With the burgeoning popularity of industrial home design, Artistroom looks at personalising each industrial interior with a unique twist.
In this 5-room HDB flat, the design team adopted a Scandinavian mentality when doing up the spaces.
They started by hacking away the walls and giving the interior a young, sprightly personality with a subtle industrial edge.
Every corner of this flat has been put to good use – even the space by the window has been utilised. Here, the designers created a ledge that works as a study desk.
Particularly of note in this living room is their choice of furniture. A sanguine red sofa adds eye-catching colour to the mainly black, white and wood scheme, and is complemented by a rainbow of scatter cushions. In any open-concept home, it’s important to visually demarcate each space and, in this case, they ran a cream-coloured rug on the living room floor to clearly mark the boundaries of the space.
The spaciousness of this home was achieved after major reconstruction by the design team. Walls were torn down, rooms were combined and the layout was drastically altered to achieve this bright and spacious interior.
The living area, dining room and kitchen all sit comfortably next to one another in a design that’s reminiscent of a loft-style apartment.
The black conduits that snake across the ceiling also add to the industrial vibe.
Now that the kitchen is free from the walls that used to confine it, Artistroom wanted to make it the star of the home. Its prime position in the apartment means that the homeowner can see every corner of the communal space while standing in the kitchen.
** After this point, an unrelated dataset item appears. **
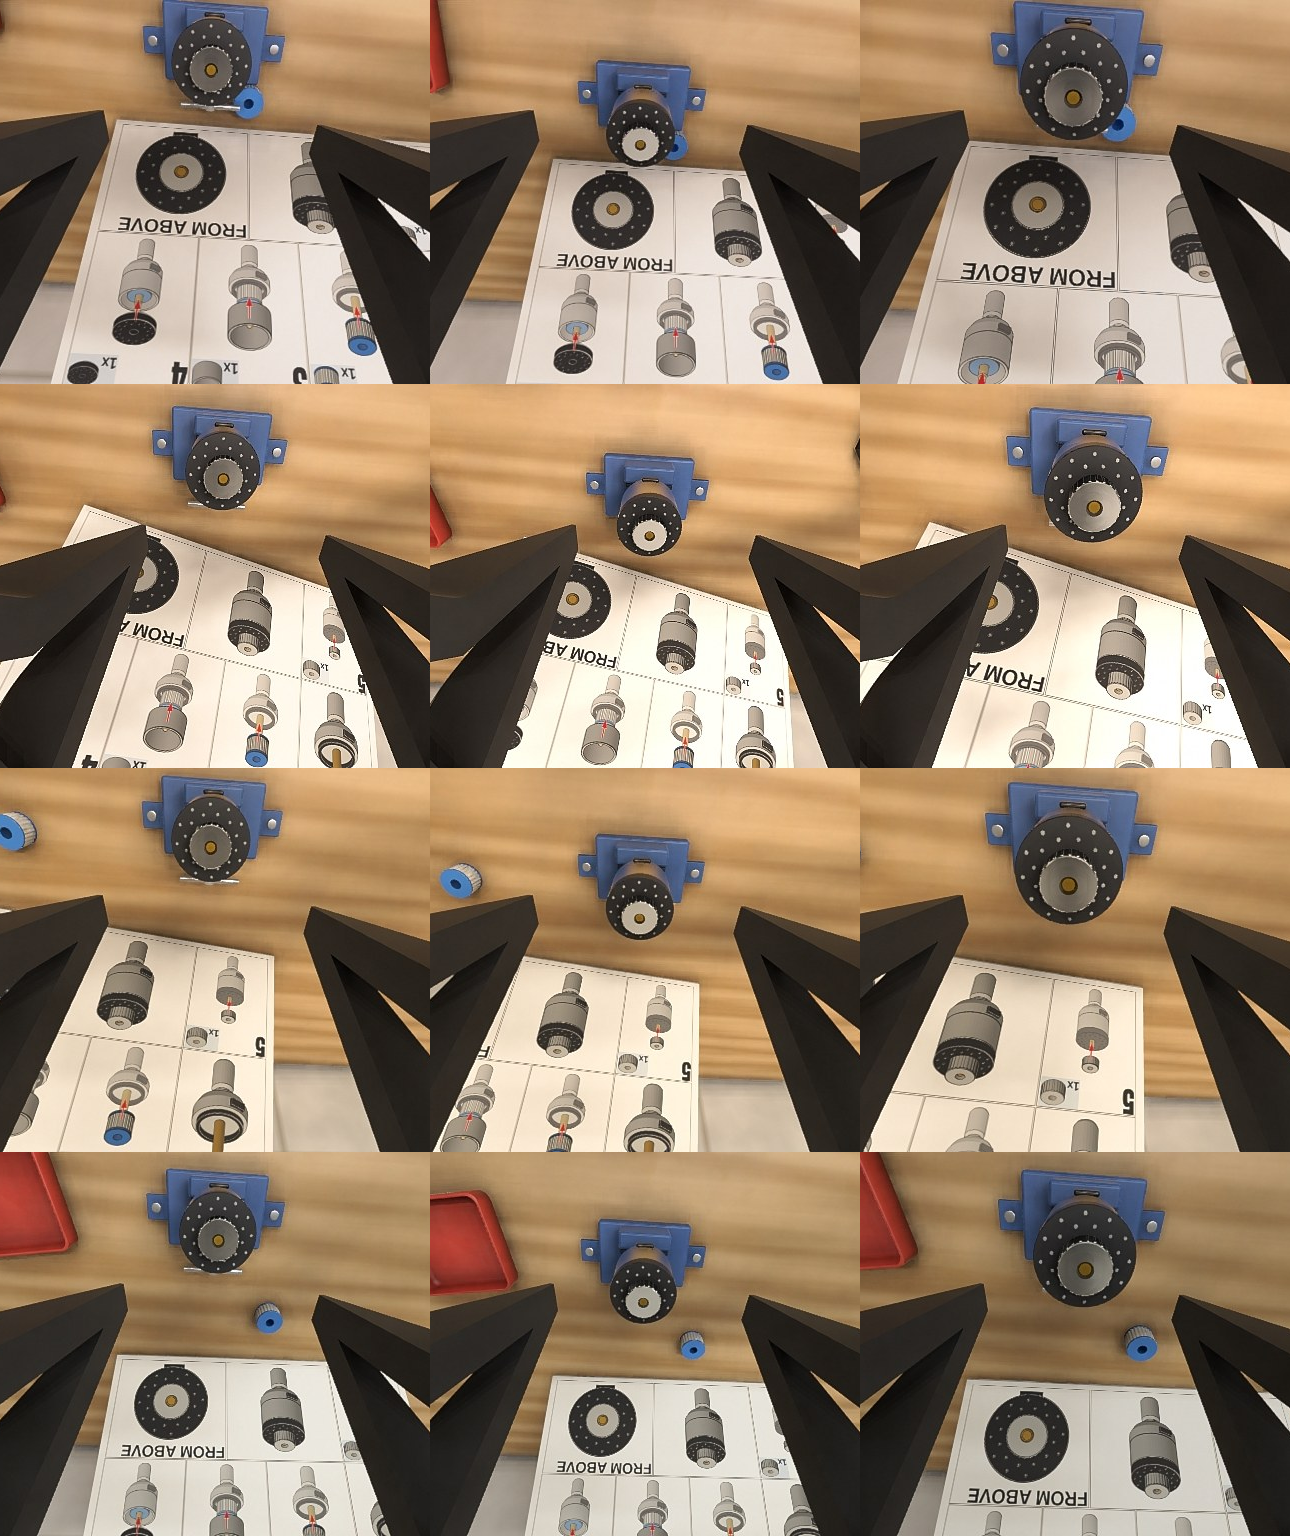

The designers built a single galley using light blonde laminates that run along the back of the kitchen. They then clad the rest of the wall with white mosaic tiles and black grouting for a traditional café look. A long bar counter runs parallel to the cabinets, visually marking where the kitchen ends and the living room begins.
Two In One
Part of Artistroom’s plan to rejuvenate this apartment was to merge two rooms into a bedroom suite. The sleeping quarters remain petite but a large opening leads into the adjacent room, which has been converted into an en suite walk-in wardrobe and bathroom.
They also installed a sliding glass door – complete with a black steel frame and doorjamb – in case the owners want to close off the room.
Tales of Texture
Unlike the living spaces, this impressive wardrobe and bathroom space flaunts the more rustic side of Scandinavian design. This includes laminates that mimic aged wood on the sliding wardrobe doors and a stretch of Peranakan-style tiles on the floor. The rest of the walls and floors are covered in dark tiles to bring out the cosy ambience the homeowners requested.
A luxuriously long vanity counter now runs the length of the bathroom, providing more than ample space for the owners’ lotions and potions. No doubt, it is a space that one can enjoy lingering in at the start or end of the day.